Eppure, nonostante tutte queste riserve, una cosa resta innegabile: che si conosca a memoria o meno l’esito di quell’ultimo ballo, che si ami o si odi Jordan, che si sia allenatori con esperienza ultraventennale nella pallacanestro oppure totalmente vergini cestisticamente parlando, è impossibile non rimanere incollati allo schermo.

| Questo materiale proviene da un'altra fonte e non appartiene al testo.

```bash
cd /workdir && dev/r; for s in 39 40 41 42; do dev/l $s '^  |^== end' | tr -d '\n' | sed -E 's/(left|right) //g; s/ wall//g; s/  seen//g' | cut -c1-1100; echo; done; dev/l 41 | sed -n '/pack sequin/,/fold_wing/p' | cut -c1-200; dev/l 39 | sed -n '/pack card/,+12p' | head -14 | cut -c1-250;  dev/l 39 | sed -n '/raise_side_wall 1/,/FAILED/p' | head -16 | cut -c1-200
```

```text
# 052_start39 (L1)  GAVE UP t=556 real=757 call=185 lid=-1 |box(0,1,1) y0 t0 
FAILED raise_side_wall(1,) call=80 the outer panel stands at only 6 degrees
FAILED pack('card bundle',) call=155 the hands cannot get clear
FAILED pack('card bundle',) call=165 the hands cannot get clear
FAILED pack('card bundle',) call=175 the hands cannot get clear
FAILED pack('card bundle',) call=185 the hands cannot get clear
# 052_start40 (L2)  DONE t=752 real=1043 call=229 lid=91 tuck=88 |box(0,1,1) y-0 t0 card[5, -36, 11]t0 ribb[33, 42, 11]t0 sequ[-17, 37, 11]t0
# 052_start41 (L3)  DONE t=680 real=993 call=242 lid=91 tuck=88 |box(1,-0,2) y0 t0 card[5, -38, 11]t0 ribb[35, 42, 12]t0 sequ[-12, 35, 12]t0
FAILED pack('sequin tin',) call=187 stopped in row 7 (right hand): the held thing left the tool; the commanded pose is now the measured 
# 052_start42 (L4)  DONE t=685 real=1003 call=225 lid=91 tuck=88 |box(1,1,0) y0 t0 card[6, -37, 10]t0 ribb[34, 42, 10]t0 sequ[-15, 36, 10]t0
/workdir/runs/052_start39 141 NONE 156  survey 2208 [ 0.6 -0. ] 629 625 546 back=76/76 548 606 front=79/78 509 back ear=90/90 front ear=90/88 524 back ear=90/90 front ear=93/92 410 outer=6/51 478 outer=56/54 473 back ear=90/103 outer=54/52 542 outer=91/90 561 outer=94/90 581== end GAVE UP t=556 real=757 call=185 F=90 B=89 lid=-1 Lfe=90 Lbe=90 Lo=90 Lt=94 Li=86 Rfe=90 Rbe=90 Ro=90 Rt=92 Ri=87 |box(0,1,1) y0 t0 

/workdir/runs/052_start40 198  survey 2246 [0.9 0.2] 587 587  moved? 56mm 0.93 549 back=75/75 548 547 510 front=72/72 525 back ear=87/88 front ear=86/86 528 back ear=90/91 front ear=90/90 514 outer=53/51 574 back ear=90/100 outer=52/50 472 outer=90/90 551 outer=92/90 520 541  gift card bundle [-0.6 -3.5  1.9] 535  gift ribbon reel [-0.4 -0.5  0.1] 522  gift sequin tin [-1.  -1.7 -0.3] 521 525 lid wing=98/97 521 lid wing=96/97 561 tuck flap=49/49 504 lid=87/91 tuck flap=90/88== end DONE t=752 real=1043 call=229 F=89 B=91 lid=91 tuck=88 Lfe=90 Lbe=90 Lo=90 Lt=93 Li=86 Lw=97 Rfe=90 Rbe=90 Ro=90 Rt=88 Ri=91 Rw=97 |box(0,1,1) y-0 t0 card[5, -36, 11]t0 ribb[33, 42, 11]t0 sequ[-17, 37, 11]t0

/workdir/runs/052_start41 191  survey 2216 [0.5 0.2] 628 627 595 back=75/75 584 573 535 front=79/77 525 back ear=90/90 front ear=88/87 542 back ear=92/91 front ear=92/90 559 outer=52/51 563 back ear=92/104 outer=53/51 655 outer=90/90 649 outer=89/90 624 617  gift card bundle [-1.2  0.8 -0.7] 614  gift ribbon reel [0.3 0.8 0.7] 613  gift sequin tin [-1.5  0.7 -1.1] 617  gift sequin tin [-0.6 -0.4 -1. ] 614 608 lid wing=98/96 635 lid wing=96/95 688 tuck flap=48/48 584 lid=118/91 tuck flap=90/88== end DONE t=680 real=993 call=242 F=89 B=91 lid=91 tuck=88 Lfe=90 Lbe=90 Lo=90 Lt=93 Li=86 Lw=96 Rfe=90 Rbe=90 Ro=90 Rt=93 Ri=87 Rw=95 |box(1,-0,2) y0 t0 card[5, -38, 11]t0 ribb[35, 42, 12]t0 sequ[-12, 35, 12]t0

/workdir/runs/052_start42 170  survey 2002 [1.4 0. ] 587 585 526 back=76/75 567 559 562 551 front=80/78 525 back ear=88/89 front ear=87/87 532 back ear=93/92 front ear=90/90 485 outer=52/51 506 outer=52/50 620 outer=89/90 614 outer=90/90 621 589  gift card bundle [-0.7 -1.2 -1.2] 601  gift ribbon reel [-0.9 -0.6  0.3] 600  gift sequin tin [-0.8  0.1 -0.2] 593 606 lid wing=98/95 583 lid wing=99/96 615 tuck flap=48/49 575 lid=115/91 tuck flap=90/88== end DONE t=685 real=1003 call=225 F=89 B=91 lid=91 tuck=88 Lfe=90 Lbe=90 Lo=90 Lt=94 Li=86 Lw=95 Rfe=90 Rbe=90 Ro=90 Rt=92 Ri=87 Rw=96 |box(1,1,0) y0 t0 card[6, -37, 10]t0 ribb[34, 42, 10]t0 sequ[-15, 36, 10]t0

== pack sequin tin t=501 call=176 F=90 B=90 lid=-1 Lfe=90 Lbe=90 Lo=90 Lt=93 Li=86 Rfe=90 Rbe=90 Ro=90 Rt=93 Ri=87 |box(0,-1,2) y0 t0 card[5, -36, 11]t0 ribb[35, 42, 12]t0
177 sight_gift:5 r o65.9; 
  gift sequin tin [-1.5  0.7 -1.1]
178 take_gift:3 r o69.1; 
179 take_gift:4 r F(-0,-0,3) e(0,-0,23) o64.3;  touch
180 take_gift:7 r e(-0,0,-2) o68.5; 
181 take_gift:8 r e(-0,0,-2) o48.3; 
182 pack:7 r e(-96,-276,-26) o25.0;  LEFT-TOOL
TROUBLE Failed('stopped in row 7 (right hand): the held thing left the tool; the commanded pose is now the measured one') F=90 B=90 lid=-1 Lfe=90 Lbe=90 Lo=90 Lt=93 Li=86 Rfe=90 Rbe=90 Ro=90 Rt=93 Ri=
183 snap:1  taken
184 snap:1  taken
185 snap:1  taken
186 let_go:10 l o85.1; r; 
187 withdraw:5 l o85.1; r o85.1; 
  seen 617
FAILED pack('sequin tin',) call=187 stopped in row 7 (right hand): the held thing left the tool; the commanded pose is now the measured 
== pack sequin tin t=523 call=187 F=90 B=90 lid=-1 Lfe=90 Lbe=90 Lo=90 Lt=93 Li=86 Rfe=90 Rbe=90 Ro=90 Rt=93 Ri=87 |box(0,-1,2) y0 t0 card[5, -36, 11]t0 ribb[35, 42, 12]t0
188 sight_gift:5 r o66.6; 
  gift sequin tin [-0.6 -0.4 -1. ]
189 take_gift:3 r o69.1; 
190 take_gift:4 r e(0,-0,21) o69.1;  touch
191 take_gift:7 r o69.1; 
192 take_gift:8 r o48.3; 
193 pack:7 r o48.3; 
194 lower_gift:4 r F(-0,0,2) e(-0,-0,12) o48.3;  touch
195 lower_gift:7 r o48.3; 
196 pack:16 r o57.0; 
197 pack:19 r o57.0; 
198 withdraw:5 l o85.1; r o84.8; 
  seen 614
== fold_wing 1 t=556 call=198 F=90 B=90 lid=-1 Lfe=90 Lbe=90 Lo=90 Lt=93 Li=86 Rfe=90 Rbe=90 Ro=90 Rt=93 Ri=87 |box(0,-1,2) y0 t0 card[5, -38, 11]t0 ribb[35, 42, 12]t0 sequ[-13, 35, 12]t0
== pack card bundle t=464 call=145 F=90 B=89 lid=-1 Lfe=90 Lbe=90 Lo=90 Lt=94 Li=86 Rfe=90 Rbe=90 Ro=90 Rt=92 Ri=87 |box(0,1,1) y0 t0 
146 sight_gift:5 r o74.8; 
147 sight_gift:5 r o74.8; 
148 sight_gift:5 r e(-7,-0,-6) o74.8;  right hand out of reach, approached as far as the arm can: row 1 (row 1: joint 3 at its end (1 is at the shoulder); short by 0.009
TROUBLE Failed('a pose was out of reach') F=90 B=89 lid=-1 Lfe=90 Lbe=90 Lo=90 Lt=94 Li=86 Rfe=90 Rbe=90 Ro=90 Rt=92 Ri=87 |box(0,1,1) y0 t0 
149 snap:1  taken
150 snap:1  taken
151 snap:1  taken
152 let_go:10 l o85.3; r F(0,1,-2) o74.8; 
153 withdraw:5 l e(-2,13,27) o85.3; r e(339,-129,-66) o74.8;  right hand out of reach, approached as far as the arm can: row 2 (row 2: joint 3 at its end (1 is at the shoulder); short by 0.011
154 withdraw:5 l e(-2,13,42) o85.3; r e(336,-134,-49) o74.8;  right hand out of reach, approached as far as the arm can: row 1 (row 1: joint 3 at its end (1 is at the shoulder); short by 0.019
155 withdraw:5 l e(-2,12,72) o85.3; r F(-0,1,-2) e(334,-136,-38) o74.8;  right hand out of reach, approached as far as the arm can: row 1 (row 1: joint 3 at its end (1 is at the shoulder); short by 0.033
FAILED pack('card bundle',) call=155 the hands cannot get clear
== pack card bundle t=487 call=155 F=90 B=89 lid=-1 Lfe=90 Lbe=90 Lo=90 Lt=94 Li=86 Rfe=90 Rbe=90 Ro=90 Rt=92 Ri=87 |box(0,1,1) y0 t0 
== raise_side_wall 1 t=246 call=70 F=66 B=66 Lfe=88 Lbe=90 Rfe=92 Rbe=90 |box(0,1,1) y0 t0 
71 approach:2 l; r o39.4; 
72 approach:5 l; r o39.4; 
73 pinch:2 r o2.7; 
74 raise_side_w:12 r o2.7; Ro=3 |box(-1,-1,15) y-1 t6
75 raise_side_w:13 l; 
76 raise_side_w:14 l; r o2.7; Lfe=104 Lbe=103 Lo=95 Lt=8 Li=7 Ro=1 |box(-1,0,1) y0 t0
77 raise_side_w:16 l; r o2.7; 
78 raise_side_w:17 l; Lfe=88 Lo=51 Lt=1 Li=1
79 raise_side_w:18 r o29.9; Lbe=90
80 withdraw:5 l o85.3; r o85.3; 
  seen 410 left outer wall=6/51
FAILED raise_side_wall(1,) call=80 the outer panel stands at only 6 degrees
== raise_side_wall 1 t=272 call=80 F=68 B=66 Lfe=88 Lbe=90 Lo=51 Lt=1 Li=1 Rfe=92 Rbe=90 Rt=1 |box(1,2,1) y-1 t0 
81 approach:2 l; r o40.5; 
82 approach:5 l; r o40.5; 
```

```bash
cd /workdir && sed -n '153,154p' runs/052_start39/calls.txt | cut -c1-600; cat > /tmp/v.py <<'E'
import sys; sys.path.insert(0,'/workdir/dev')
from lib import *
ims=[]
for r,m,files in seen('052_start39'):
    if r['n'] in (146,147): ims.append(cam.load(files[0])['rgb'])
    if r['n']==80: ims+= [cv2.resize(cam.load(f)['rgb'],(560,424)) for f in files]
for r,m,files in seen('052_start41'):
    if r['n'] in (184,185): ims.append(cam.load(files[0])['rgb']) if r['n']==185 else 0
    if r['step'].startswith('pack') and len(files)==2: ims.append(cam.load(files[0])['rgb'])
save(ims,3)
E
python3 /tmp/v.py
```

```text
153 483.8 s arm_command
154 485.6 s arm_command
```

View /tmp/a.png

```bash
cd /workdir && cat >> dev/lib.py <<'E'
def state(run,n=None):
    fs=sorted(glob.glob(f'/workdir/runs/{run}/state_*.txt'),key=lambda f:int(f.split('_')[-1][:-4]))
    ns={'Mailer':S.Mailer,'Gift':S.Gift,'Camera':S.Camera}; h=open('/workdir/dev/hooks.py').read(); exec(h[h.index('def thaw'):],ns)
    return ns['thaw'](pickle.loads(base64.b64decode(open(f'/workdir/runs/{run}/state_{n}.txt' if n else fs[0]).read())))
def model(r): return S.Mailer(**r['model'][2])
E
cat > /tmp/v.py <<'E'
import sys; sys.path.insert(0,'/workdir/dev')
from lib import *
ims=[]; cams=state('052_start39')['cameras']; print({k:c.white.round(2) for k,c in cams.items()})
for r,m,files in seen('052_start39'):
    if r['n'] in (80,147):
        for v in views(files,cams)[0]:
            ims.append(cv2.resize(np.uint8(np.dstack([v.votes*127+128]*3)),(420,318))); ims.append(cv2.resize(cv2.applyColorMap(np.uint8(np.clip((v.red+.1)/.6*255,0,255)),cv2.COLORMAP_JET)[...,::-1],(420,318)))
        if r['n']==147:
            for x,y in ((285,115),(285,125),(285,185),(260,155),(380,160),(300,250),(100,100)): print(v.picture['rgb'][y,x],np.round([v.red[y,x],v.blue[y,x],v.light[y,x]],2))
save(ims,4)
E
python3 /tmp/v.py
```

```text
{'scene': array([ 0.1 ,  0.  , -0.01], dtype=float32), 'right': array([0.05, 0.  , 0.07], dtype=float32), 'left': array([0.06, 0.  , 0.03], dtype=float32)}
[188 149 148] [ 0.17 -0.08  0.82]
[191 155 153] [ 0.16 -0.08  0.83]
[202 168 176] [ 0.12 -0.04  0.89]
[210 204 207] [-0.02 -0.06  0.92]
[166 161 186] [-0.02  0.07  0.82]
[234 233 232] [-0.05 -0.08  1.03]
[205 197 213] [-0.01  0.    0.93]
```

Esaltandosi a ogni tuffo di Rodman, e togliendosi il cappello nel vedere la grandezza di Karl Malone che, dopo un’altra finale persa, sale sul pullman dei Bulls per stringere la mano a tutti gli avversari. Chiedendosi se quel primo “The Shot” contro Cleveland entrerà nuovamente, se Scottie riuscirà a rientrare in campo con la schiena rotta e se Bryon Russell cadrà un’altra volta a quel cambio di mano.
Sono immagini e momenti scolpiti nella Storia, che qualsiasi appassionato di basket non si stancherà mai di rivedere, ogni volta come se fosse la prima. E che al tempo stesso trasudano una potenza capace di stregare anche chi non ha mai visto una partita di pallacanestro in vita sua.
È la forza di Jordan, ed è la forza del basket. Che spesso, come questa serie ci ha ricordato una volta di più, tendono a essere la stessa identica cosa.